Nonostante le innovazioni linguistiche e le rivalità artistiche, la qualità delle performance dal vivo rimane un punto dolente per una parte della scena rap italiana. Un'esperienza live, come quella descritta in un resoconto di un evento, può mettere in luce le difficoltà di alcuni artisti nel replicare in sede live la qualità dei brani prodotti in studio. Rapper che non vanno a tempo, attacchi sbagliati, un uso spropositato delle basi registrate per coprire pause o cambi di scena, sono tutti elementi che possono minare l'efficacia di uno spettacolo.

Palco di un concerto rap

La capacità di "tenere il palco" diventa quindi cruciale. Artisti come Bassi Maestro vengono universalmente riconosciuti per la loro maestria, mentre altri emergono per la loro energia e capacità di coinvolgere il pubblico, come Shade con Rew e le sue ballerine, o i Dogo, capaci di creare un'atmosfera intensa. La performance di artisti come Ghemon, che si muove con agilità e passione sul palco, dimostra come la musicalità e l'energia possano creare un legame forte con il pubblico.

Aspetti Tecnici e Pubblico: Un Contesto in Evoluzione

L'aspetto tecnico dei live, sebbene non sempre approfondito, può risultare fastidioso e incidere sull'esperienza complessiva. Inoltre, la composizione del pubblico presenta spesso un mix eterogeneo di fasce d'età, con situazioni a volte surreali, come genitori over 40 intenti a discutere di calcio accanto ad adolescenti, o bambini che giocano in aree non adatte durante le esibizioni. Questo dimostra come il rap e la trap stiano raggiungendo un pubblico sempre più vasto e variegato, ma solleva anche interrogativi sulla capacità di adattare l'offerta artistica e l'ambiente del concerto a un pubblico così eterogeneo. La presenza di artisti come Violetta o la confusione tra generi musicali diversi, come nel caso di madri spaesate all'ingresso di Noyz, sottolineano la necessità di una maggiore chiarezza e di una segmentazione più efficace del pubblico e delle proposte.

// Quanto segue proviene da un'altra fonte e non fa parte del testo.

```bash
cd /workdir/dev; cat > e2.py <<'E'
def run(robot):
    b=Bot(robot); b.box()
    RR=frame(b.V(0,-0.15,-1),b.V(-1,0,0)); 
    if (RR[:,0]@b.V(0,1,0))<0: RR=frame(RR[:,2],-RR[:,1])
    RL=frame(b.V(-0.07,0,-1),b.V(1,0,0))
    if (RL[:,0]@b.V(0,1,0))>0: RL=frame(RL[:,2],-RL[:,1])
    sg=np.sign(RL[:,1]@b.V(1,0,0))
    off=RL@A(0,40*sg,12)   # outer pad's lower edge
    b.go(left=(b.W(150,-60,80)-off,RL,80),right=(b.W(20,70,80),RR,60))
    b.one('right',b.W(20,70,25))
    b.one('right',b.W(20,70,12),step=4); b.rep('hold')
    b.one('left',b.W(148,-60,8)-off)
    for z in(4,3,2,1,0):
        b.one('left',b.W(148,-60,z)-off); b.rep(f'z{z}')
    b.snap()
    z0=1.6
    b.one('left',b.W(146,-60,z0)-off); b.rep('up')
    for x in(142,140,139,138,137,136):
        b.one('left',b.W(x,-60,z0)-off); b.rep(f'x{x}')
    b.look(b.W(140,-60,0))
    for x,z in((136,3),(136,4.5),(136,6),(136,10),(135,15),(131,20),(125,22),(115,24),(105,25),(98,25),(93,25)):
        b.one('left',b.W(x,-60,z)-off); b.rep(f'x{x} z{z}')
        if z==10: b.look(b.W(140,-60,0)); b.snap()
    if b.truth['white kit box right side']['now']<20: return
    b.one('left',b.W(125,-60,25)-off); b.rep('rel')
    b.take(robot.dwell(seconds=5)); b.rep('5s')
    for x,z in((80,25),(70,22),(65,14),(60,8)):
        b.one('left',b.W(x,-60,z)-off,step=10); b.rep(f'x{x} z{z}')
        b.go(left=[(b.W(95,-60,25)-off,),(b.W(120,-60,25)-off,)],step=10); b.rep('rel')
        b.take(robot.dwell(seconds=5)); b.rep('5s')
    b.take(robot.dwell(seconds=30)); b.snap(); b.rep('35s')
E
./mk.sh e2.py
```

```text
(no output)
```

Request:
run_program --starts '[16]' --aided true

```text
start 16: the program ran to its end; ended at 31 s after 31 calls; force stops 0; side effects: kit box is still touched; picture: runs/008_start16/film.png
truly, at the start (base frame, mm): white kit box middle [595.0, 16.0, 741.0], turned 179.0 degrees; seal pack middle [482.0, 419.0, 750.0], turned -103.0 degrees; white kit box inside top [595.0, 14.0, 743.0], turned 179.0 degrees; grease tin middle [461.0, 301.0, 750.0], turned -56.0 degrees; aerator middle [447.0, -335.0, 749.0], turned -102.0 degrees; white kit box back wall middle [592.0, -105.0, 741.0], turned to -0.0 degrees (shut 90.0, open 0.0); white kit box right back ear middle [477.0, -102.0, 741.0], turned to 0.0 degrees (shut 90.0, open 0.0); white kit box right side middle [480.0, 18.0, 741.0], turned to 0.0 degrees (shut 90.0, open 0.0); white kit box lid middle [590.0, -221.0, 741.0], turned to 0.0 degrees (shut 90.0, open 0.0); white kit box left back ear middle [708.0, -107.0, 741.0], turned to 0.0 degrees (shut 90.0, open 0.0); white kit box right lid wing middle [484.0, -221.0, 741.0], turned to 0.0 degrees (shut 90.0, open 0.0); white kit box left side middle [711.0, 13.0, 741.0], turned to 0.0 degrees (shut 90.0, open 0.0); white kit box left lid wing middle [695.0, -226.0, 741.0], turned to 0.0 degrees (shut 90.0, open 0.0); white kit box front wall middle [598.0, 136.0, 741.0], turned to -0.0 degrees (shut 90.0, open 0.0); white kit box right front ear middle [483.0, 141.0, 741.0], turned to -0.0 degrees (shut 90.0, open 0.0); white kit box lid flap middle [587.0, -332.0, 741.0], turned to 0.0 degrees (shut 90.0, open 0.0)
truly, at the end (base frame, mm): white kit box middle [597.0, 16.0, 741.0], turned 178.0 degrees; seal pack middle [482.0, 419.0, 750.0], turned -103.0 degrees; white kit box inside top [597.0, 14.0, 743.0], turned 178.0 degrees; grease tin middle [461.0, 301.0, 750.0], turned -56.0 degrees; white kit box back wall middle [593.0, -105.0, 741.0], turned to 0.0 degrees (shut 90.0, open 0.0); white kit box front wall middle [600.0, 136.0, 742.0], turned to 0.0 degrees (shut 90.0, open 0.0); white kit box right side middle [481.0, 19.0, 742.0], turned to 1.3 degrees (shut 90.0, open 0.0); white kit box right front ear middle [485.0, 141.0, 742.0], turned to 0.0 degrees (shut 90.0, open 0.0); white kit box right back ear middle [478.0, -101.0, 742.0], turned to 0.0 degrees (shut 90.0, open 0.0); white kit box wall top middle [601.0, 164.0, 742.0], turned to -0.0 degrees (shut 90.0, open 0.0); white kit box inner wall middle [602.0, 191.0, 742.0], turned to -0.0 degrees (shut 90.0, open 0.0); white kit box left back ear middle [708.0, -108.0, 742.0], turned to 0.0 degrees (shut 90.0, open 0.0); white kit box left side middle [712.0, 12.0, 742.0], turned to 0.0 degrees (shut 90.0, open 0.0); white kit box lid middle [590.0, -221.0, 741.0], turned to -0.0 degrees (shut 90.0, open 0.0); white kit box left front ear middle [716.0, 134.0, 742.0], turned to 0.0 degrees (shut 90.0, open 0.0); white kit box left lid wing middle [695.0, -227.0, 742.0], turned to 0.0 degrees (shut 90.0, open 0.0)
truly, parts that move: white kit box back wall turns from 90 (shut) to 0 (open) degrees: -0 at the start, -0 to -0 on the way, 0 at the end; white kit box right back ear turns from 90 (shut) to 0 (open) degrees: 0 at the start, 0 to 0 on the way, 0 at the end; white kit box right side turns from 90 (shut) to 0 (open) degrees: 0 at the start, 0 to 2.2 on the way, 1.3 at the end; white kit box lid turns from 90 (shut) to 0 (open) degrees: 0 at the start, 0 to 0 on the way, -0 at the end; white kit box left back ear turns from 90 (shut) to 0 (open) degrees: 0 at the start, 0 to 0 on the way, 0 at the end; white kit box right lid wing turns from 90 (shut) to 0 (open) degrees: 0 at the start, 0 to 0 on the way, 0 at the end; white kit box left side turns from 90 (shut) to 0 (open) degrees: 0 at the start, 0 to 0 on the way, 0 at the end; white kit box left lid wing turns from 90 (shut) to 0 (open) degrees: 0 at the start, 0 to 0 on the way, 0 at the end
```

In conclusione, il dissing nel rap italiano è un fenomeno poliedrico, che riflette non solo le rivalità artistiche, ma anche le sfide che le artiste donne devono affrontare, le evoluzioni linguistiche che caratterizzano il genere e le complessità delle performance dal vivo. Un universo in perenne trasformazione, dove le parole, le lingue e le identità si intrecciano in un racconto in divenire.